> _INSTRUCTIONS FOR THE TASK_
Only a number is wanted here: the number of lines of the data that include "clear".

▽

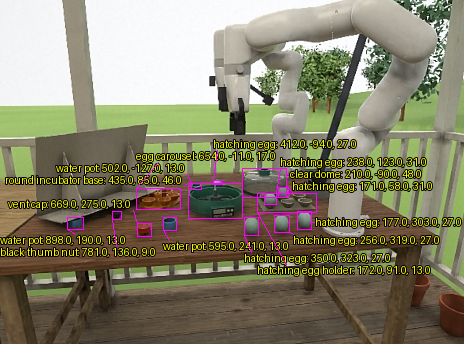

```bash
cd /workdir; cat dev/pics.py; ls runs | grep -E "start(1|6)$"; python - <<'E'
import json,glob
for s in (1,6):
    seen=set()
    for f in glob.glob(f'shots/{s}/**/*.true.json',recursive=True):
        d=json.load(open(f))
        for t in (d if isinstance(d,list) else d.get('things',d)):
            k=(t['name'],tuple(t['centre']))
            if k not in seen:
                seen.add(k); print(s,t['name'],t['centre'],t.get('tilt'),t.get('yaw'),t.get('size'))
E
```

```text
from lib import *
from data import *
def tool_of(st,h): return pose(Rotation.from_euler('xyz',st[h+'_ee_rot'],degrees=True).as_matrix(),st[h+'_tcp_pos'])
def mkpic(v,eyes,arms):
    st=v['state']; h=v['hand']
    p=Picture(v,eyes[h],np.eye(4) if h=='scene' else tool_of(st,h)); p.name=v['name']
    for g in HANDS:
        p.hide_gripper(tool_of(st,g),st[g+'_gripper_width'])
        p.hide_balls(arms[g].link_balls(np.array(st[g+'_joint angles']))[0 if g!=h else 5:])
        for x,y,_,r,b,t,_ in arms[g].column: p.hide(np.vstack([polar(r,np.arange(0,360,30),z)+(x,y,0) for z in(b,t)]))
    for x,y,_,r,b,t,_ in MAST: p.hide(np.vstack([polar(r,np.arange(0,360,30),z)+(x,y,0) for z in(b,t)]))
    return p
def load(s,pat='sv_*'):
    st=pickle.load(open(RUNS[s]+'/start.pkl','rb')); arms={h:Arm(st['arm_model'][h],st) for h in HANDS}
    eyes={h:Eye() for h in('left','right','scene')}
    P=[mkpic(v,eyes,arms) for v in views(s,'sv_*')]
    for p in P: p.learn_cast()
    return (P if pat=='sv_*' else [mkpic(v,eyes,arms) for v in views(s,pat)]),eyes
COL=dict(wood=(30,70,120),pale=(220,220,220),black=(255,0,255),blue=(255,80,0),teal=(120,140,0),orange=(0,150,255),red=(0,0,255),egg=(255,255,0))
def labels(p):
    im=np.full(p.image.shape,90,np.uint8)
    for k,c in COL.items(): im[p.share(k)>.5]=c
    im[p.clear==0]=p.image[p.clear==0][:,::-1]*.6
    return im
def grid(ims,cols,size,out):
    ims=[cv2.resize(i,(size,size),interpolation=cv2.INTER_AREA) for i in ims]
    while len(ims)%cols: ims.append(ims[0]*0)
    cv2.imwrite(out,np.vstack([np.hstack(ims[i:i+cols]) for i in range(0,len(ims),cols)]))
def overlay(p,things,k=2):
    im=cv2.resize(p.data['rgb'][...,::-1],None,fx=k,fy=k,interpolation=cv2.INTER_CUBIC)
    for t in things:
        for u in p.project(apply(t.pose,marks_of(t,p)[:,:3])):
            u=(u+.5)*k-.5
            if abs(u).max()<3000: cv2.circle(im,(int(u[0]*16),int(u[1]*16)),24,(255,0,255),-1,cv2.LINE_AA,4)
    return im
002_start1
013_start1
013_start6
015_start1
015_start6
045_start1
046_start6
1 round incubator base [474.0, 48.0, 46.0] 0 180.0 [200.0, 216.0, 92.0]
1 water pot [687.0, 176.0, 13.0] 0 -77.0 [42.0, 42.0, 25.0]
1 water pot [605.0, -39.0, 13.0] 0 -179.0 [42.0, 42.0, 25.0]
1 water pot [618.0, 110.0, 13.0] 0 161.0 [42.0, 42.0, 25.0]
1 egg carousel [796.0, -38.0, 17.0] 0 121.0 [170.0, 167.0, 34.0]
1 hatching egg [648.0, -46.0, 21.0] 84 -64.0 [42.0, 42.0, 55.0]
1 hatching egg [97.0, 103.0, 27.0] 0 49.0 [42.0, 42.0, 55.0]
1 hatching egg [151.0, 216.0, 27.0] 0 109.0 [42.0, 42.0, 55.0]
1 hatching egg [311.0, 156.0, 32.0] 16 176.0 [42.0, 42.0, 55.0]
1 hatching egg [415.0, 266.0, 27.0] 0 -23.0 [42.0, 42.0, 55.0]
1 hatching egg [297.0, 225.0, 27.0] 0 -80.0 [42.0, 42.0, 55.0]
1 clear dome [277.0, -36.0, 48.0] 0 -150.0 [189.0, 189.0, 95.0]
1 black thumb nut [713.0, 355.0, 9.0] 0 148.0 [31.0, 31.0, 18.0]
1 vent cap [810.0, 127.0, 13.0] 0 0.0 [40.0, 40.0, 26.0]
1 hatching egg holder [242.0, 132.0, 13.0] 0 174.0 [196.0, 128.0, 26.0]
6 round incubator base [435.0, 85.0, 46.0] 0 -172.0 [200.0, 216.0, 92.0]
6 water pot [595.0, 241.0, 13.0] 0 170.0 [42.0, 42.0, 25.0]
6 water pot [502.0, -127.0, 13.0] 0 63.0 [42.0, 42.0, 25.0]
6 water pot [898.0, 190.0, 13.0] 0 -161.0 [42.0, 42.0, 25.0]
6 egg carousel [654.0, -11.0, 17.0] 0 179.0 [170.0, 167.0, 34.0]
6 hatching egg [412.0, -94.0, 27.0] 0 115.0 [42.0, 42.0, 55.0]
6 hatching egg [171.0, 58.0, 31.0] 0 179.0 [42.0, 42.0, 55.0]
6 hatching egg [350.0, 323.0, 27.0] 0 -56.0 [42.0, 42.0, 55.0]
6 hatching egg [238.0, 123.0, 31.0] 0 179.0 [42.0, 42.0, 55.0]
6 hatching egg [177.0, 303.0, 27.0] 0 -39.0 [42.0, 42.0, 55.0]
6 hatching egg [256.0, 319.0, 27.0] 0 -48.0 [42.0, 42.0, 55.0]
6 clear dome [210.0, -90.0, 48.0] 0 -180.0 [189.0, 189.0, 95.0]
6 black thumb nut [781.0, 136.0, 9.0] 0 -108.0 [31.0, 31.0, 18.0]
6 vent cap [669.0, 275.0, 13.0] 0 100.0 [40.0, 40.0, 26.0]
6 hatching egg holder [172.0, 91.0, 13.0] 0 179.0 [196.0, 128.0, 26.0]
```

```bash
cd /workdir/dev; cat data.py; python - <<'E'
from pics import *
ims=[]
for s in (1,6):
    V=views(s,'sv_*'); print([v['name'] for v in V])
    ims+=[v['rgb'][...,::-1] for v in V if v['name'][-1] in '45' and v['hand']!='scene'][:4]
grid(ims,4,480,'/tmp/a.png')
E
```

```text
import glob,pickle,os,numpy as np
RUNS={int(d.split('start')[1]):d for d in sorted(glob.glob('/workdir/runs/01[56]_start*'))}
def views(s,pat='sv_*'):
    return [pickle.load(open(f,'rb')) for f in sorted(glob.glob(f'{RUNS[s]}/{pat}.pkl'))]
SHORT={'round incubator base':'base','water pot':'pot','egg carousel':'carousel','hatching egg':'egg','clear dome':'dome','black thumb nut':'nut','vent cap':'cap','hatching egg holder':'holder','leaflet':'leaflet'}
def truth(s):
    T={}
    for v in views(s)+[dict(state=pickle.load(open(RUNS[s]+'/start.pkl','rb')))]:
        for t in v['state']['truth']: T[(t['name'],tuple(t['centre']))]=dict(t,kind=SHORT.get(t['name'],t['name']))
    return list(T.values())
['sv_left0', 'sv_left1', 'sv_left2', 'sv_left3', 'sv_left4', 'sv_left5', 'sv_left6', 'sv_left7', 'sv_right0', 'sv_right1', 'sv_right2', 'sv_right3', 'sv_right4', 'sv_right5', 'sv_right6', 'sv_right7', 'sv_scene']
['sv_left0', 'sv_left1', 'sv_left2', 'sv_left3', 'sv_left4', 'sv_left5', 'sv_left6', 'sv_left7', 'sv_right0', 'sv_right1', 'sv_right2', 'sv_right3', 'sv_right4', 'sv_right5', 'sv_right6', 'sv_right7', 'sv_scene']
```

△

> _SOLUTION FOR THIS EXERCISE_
4